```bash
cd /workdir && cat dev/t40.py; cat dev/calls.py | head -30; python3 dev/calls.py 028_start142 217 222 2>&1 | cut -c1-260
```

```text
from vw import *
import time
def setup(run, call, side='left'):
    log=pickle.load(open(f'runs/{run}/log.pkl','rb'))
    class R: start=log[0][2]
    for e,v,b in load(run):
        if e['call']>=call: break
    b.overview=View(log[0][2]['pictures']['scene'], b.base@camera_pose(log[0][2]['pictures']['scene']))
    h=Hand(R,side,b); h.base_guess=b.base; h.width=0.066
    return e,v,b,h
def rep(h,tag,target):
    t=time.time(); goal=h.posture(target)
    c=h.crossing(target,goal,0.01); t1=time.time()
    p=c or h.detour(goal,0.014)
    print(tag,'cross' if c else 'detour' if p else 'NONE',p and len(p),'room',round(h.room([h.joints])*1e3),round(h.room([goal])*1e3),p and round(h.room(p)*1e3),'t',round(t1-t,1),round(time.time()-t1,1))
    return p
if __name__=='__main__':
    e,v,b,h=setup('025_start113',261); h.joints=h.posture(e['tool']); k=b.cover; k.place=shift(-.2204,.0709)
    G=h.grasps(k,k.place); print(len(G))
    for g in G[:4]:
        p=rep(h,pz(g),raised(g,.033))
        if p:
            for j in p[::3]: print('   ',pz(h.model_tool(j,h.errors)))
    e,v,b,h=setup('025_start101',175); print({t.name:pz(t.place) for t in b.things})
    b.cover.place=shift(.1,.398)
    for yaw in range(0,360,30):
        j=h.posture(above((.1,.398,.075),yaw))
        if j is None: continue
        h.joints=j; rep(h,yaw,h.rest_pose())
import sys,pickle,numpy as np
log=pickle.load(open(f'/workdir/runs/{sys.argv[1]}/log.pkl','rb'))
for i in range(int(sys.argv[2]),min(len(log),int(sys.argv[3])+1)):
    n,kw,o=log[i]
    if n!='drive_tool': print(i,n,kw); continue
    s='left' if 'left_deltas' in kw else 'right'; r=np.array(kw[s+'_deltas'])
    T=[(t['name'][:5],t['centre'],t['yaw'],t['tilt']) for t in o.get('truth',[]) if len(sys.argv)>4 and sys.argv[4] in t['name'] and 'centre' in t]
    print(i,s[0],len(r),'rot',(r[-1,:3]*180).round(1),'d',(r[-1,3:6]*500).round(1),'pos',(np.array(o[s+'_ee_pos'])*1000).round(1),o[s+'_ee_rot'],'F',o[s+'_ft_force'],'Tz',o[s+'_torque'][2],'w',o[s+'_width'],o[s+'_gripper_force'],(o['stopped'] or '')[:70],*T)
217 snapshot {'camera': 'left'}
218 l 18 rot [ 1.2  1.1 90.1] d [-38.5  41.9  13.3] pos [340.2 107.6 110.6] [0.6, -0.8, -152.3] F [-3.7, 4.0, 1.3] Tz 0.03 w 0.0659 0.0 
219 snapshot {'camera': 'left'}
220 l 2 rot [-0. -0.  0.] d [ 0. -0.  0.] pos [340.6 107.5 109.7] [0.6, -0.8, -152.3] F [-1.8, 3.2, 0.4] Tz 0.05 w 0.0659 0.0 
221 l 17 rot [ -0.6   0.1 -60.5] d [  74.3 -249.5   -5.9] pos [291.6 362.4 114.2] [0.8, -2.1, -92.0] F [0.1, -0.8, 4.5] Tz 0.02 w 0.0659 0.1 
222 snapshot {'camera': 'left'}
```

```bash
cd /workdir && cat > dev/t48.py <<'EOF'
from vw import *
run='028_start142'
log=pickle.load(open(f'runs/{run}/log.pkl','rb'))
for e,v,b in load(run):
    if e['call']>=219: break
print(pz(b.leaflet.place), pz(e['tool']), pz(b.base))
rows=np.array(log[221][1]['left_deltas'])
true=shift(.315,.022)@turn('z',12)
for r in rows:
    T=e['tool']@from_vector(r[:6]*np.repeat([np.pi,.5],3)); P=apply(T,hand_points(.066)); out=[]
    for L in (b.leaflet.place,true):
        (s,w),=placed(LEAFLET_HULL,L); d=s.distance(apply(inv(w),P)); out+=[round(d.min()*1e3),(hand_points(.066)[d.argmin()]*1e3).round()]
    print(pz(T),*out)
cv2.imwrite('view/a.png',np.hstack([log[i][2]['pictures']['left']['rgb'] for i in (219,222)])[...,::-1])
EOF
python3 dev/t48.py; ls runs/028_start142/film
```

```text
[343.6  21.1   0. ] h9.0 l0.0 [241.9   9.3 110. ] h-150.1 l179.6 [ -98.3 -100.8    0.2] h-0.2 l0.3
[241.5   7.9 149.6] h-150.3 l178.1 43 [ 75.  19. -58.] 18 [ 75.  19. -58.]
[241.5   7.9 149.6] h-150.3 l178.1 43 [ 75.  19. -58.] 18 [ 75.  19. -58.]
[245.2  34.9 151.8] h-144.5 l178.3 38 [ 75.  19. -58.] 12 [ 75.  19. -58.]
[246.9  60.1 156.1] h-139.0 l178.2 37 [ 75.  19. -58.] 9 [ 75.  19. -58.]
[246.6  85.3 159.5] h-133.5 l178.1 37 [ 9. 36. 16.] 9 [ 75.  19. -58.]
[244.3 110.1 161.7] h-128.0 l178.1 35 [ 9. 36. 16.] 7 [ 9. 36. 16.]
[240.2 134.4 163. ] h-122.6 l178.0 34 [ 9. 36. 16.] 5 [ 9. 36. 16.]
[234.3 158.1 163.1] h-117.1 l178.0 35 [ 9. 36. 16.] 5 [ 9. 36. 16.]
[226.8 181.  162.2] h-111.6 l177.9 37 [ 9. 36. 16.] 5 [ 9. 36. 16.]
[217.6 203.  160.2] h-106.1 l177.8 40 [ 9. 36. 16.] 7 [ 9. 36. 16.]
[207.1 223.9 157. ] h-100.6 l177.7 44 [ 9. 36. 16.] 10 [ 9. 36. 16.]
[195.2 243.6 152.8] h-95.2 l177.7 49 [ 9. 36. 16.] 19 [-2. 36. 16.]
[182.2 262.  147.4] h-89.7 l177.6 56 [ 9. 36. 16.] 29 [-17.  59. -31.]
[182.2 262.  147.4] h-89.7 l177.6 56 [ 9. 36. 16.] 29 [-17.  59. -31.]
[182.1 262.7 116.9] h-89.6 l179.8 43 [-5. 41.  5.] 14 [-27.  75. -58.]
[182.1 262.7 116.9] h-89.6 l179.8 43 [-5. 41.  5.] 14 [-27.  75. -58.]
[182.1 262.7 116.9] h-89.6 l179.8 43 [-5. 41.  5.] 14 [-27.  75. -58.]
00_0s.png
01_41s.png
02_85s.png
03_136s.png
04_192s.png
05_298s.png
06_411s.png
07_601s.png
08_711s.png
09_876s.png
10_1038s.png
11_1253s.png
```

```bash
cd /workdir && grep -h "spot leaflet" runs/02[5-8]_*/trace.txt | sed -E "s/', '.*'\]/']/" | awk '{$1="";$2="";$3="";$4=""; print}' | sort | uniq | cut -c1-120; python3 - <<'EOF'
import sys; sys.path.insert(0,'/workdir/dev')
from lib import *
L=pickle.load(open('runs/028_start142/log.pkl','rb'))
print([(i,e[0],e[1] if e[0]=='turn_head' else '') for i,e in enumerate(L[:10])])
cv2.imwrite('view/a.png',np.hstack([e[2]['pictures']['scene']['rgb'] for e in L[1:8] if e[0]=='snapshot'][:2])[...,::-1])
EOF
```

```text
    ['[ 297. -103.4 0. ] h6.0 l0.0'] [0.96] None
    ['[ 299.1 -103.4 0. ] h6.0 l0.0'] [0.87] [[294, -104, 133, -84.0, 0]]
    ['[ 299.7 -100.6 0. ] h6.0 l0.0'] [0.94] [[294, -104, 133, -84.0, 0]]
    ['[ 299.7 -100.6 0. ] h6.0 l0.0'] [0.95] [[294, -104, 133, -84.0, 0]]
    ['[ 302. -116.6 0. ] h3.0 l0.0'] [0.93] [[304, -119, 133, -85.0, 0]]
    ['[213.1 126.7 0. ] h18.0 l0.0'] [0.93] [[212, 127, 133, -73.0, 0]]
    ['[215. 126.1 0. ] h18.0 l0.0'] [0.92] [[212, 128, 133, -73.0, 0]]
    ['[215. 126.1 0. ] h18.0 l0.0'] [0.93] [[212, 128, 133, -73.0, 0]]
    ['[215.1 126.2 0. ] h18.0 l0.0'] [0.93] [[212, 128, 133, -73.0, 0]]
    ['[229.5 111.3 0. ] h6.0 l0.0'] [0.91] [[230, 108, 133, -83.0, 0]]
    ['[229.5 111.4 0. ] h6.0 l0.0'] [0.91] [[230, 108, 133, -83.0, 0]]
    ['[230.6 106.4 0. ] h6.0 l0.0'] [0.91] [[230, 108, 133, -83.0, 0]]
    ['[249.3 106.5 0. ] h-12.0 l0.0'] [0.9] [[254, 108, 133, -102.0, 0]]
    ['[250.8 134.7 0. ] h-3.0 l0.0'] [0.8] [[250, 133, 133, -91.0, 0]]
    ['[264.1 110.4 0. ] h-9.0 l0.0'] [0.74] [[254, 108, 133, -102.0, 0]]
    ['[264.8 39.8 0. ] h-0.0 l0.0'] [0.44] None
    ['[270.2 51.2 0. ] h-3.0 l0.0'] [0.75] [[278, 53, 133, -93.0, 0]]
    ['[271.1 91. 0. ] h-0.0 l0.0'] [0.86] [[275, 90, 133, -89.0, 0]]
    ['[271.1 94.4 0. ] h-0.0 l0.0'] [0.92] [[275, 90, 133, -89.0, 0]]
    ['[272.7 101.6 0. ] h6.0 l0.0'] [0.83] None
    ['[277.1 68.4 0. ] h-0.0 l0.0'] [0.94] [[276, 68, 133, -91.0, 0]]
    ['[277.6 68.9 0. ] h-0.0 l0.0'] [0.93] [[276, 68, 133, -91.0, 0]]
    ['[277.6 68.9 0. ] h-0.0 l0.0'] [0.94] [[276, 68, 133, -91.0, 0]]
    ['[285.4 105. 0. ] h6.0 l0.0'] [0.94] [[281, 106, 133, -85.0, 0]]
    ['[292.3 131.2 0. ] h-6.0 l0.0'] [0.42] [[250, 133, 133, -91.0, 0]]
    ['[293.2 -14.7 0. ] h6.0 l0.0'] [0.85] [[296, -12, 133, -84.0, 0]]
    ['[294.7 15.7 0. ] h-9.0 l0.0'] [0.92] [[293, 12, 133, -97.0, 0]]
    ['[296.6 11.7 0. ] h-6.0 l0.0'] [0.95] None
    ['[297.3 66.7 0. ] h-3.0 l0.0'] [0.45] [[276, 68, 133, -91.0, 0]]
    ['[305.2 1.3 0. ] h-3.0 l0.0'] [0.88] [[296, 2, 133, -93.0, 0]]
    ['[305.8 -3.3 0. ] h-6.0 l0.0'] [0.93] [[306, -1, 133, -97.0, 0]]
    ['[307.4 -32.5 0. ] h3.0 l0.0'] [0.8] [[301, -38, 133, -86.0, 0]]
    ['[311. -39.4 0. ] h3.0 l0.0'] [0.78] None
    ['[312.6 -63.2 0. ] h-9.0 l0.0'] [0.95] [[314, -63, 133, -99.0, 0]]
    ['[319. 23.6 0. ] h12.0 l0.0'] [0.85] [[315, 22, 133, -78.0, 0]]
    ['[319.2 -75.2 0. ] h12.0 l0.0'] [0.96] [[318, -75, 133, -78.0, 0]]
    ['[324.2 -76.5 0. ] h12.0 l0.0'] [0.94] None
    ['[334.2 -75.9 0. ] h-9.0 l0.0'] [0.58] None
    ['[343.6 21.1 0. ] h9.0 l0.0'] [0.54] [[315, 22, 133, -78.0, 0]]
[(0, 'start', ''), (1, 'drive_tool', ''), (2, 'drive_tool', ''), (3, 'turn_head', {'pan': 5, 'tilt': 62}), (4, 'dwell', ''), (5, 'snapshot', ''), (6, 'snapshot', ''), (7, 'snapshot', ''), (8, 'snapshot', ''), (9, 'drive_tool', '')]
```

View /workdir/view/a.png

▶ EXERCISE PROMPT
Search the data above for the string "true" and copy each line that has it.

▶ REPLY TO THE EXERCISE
true=shift(.315,.022)@turn('z',12)
    for L in (b.leaflet.place,true):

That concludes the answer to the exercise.